Limitations of Prior Work: (a) Most multi-scale frameworks support only rigid or non-rigid transformations — rigid transformations cannot handle local deformations, while non-rigid transformations distort structural integrity under large global offsets; (b) existing hybrid registration methods employ serial cascades (rigid followed by non-rigid), where rigid and non-rigid components are estimated in different feature spaces, making coordination difficult and causing downstream stages to inherit upstream errors; (c) shared feature extraction methods alleviate modality discrepancy, but constraints primarily act on the shared component, while modality-private information still leaks into the shared space.
Key Challenge: How to simultaneously estimate global rigid alignment and local non-rigid deformation within a unified feature space, without interference from modality-private information?
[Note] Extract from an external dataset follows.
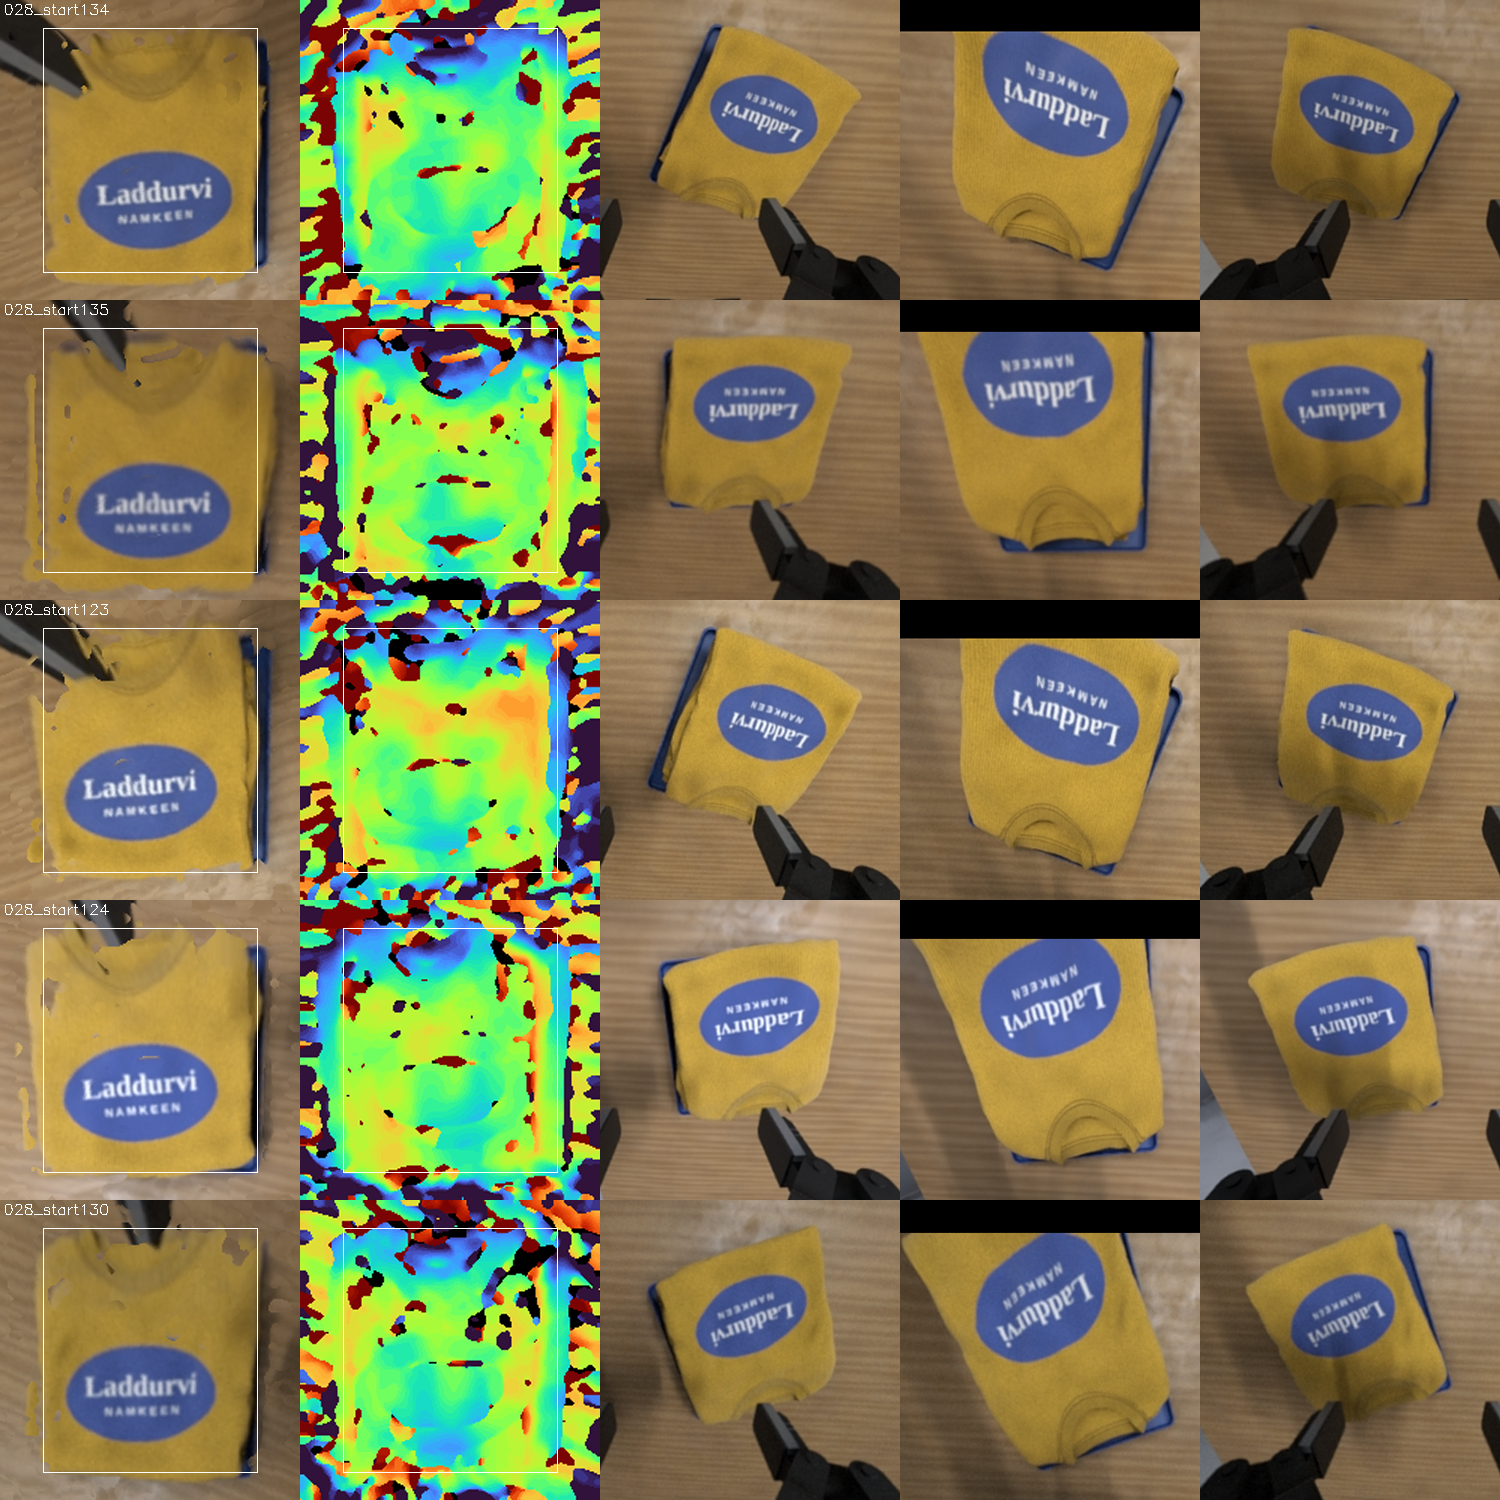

Goal: Design a unified framework that simultaneously addresses: (a) modality-private leakage into the shared feature space; (b) coordinated estimation of rigid and non-rigid transformations.
Key Insight: "Disentangle-then-Align" — first learn clean multi-scale shared representations via CDAP, then jointly predict hybrid transformations in HPPM.
Core Idea: Representation disentanglement (cross-scale gating + adaptive projection) + hybrid parameter prediction (rigid + non-rigid within a unified coarse-to-fine pipeline) = a unified deformation field produced in a single forward pass.
Method¶
Overall Architecture¶
Given fixed image \(I_f\) and moving image \(I_m\), the pipeline proceeds in three stages: (1) a shared backbone with MSBN extracts multi-scale features \(F, M\); (2) the CDAP module disentangles these into clean shared features \((\hat{F}^s, \hat{M}^s)\); (3) HPPM predicts the hybrid transformation \(\phi\) in a coarse-to-fine manner, which is used to warp \(I_m\).
Key Designs¶
-
CDAP: Cross-Scale Disentanglement and Adaptive Projection:
- Function: Follows a decompose-gate-project pipeline to learn clean multi-scale shared representations.
- Mechanism:
- Decompose: At each scale, a shared-weight extractor \(E_{sh}^i\) extracts modality-agnostic shared components, while modality-specific extractors \(E_{pf/m}^i\) extract private components.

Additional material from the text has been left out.